You are right, George, that making the AS track /v2/… or /v3/… in RS paths is 
likely to be brittle — but tracking RS web origins is not too onerous.

PoP has some nice security advantages over bearer tokens or passwords. However, 
it should still be possible to use the latter fairly safely — but it does 
require the issuer of credentials to indicate where they can be used.

--
James Manger



From: OAuth [mailto:oauth-boun...@ietf.org] On Behalf Of George Fletcher
Sent: Friday, 26 February 2016 2:28 AM
To: Vladimir Dzhuvinov <vladi...@connect2id.com>; oauth@ietf.org
Subject: Re: [OAUTH-WG] OAuth 2.0 Discovery Location

That said, I'm not against the AS informing the client that the token can be 
used at the MailResource, ContactResource and MessagingResource to help the 
client know not to send the token to a BlogResource. However, identifying the 
actual endpoint seems overly complex when what is really trying to be protected 
is a token from being used where it shouldn't be (which is solved by Pop)

Thanks,
George
On 2/25/16 10:25 AM, George Fletcher wrote:
Interesting... this is not at all my current experience:) If a RS goes from v2 
of it's API to v3 and that RS uses the current standard of putting a "v2" 
or"v3" in it's API path... then a token issued for v2 of the API can not be 
sent to v3 of the API, because v3 wasn't wasn't registered/deployed when the 
token was issued.

The constant management of scopes to URI endpoints seems like a complexity that 
will quickly get out of hand.

Thanks,
George
On 2/25/16 2:22 AM, Vladimir Dzhuvinov wrote:

On 25/02/16 09:02, Manger, James wrote:

I'm concerned that forcing the AS to know about all RS's endpoints that will 
accept it's tokens creates a very brittle deployment architecture

The AS is issuing temporary credentials (access_tokens) to clients but doesn’t 
know where those credentials will work? That’s broken.

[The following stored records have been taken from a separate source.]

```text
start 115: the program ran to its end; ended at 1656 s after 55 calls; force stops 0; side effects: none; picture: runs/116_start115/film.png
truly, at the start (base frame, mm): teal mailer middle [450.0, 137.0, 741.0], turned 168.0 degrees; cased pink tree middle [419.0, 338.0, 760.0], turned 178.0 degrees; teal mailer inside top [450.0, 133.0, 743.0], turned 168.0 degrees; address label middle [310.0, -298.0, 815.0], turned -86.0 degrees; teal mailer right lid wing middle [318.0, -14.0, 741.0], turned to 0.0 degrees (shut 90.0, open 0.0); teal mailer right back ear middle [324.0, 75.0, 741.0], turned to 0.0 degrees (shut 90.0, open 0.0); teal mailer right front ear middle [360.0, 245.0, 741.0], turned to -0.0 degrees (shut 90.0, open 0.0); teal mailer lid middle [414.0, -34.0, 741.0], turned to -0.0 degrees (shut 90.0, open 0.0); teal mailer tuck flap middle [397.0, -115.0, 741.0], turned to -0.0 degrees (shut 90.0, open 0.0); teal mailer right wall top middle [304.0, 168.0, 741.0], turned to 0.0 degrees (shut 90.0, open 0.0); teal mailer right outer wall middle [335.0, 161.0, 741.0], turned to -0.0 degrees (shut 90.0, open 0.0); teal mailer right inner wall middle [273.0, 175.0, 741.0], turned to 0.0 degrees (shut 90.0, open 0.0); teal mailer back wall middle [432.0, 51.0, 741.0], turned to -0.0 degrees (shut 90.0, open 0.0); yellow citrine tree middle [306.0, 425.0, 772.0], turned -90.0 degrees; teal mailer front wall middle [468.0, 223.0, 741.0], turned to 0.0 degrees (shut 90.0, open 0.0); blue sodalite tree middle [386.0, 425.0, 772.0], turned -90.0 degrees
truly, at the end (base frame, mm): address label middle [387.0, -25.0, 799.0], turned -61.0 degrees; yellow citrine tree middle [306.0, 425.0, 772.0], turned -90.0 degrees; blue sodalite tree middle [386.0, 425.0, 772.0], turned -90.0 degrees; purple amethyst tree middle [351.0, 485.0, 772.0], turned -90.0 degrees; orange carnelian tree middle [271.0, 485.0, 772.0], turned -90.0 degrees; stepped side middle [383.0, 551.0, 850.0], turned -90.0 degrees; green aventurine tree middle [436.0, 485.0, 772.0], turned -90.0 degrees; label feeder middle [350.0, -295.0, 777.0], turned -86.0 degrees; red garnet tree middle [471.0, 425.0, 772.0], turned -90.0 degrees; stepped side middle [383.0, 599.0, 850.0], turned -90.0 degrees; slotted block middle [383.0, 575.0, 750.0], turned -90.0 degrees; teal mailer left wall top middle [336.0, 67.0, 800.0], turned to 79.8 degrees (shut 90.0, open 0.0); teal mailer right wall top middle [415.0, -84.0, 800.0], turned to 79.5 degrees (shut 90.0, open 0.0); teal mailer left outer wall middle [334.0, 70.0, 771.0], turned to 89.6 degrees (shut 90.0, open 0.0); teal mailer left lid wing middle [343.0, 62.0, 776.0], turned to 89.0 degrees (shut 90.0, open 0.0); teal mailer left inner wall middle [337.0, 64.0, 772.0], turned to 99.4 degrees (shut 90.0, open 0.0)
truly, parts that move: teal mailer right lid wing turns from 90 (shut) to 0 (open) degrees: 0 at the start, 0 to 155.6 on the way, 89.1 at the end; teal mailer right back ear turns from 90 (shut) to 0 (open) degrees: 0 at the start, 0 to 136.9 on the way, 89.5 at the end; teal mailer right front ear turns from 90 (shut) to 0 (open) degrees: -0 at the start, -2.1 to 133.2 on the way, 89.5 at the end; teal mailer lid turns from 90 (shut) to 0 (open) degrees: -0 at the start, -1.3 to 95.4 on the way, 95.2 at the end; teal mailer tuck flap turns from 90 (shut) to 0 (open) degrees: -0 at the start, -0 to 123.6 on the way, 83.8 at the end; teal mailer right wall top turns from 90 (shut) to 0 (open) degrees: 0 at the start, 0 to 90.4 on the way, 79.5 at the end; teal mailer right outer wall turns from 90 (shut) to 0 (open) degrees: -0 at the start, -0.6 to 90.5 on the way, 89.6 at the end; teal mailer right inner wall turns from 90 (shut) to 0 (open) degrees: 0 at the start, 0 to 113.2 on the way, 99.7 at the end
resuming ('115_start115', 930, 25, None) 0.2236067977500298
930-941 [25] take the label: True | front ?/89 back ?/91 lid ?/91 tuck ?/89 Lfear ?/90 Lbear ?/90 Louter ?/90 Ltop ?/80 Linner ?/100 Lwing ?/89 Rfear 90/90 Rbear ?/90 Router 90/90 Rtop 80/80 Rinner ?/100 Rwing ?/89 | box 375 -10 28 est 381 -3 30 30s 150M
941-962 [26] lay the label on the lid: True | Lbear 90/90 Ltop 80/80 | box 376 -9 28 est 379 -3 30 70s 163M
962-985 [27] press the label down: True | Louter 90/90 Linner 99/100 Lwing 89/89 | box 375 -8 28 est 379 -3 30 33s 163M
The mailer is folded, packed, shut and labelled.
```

An AS should absolutely indicate where an access_token can be used. 
draft-sakimura-oauth-meta suggests indicating this with 1 or more “ruri” 
(resource URI) values in an HTTP Link header. A better approach would be 
including a list of web origins in the token response beside the access_token 
field.
+1

This will appear more consistent with the current experience, and OAuth does 
allow the token response JSON object to be extended with additional members (as 
it's done in OpenID Connect already).

Cheers,
Vladimir



--

James Manger



From: OAuth [mailto:oauth-boun...@ietf.org] On Behalf Of George Fletcher

Sent: Thursday, 25 February 2016 6:17 AM

To: Phil Hunt <phil.h...@oracle.com><mailto:phil.h...@oracle.com>; Nat Sakimura 
<sakim...@gmail.com><mailto:sakim...@gmail.com>

Cc: <oauth@ietf.org><mailto:oauth@ietf.org> 
<oauth@ietf.org><mailto:oauth@ietf.org>

Subject: Re: [OAUTH-WG] OAuth 2.0 Discovery Location



I'm concerned that forcing the AS to know about all RS's endpoints that will 
accept it's tokens creates a very brittle deployment architecture. What if a RS 
moves to a new endpoint? All clients would be required to get new tokens (if I 
understand correctly). And the RS move would have to coordinate with the AS to 
make sure all the timing is perfect in the switch over of endpoints.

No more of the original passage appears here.